Constantin Manole
Constantin Manole
Dublin, Ireland

First Course:
Galway, August 2013

La historia de mi tartamudez comenzó cuando me mudé a Irlanda desde mi país de origen Romania, a la edad de 10. Nunca había experimentado alguna dificultad con mi habla hasta entonces. Dentro de unos pocos meses, de la nada, comencé a tener bloqueos infrecuentes en algunas palabras.

Viendo atrás ahora puedo identificarme con el principal desencadenante psicológico como la transición de un nuevo lenguaje en la escuela, que no sabía muy bien, y tratando de encajar con la forma en la que hablaba, que de repente me hice consciente de mi habla. No pensaba mucho en mis pequeños bloqueos al hablar y no era afectado particularmente por ellos.

Fue sólo en mi último año o dos de la secundaria (alrededor de la edad de 17) cuando me hice aún más consciente y el problema empezó a manifestarse, y comencé a evitar ciertas situaciones del habla sin alguna razón clara. No podía explicar qué estaba pasando, así que lo ignoré y seguí adelante.

Luego entré a la universidad a estudiar medicina, sin pensar dos veces en mi habla. Muy pronto la presión de presentar comenzó a aumentar, y me sentí presa de la mentalidad de que si mi habla no iba a ser perfecta no iba a ser visto como alguien competente con mis colegas.

Empecé a depender de trucos como cambiar palabras y retenerme por el miedo de la vergüenza en caso de que me bloqueara. Esto afectaba cada aspecto de mi personalidad, me detenía de parecer como alguien confiado como en realidad me sentía, y no me permitía expresar mi verdadero yo incluso con mis amigos.

En mi tercer año en la universidad me hice inmensamente estresado y me di cuenta que no iba a ser capaz de disfrutar la universidad o mi profesión a menos que descubriera qué estaba pasando con mi habla. Busqué información y por primera vez aprendí lo que significa el tener una tartamudez, una palabra que nunca asocié conmigo. Descubrí el Programa McGuire y decidí que valía la pena intentarlo.

Llegando a la familiar ciudad de Galway para mi primer curso en el verano del 2013, el mismo lugar donde comenzó mi tartamudez, me sentí determinado a realizar un cambio. Fue un alivio inmenso el conocer a otros que estaban siendo desafiados por el mismo problema.

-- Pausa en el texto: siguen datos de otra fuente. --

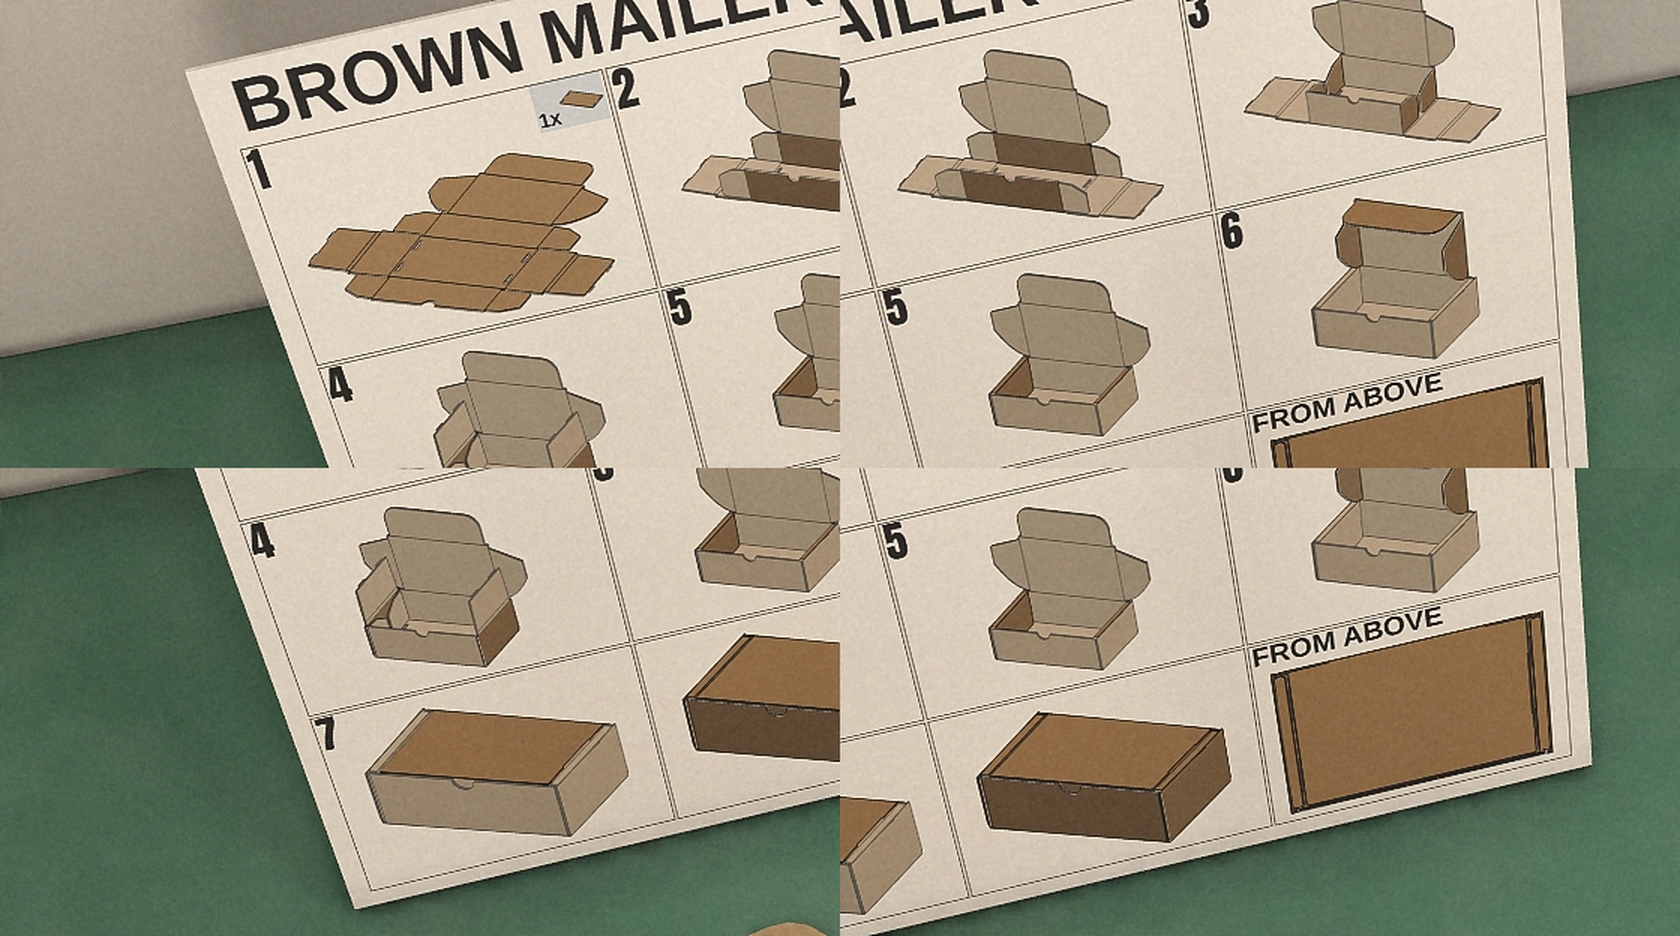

Después de un primer día intenso de aprender las nuevas técnicas, me di cuenta de que podía hablar con una facilidad que no había sentido en muchos años. Haciendo los contactos también me enseñó eso, cuando estaba armado con las técnicas y la mentalidad del curso, no había absolutamente nada que me detuviera de interactuar en la manera que quería.

La parte difícil fue regresar al mundo exterior, y resistir las tentaciones de caer de nuevo en mis patrones antiguos de habla. Pero con el inmenso apoyo de los coaches, quienes estaban a una llamada de distancia, y los grupos de apoyo.

Fui capaz de incluso ganar más confianza y expandir mis zonas de confort al buscar oportunidades del habla. Finalmente podía experimentar cómo puede ser la vida si mi habla no fuera un problema. Todavía estoy trabajando continúamente en fortalecer mi habla y poniéndola a prueba en cualquier forma que pueda.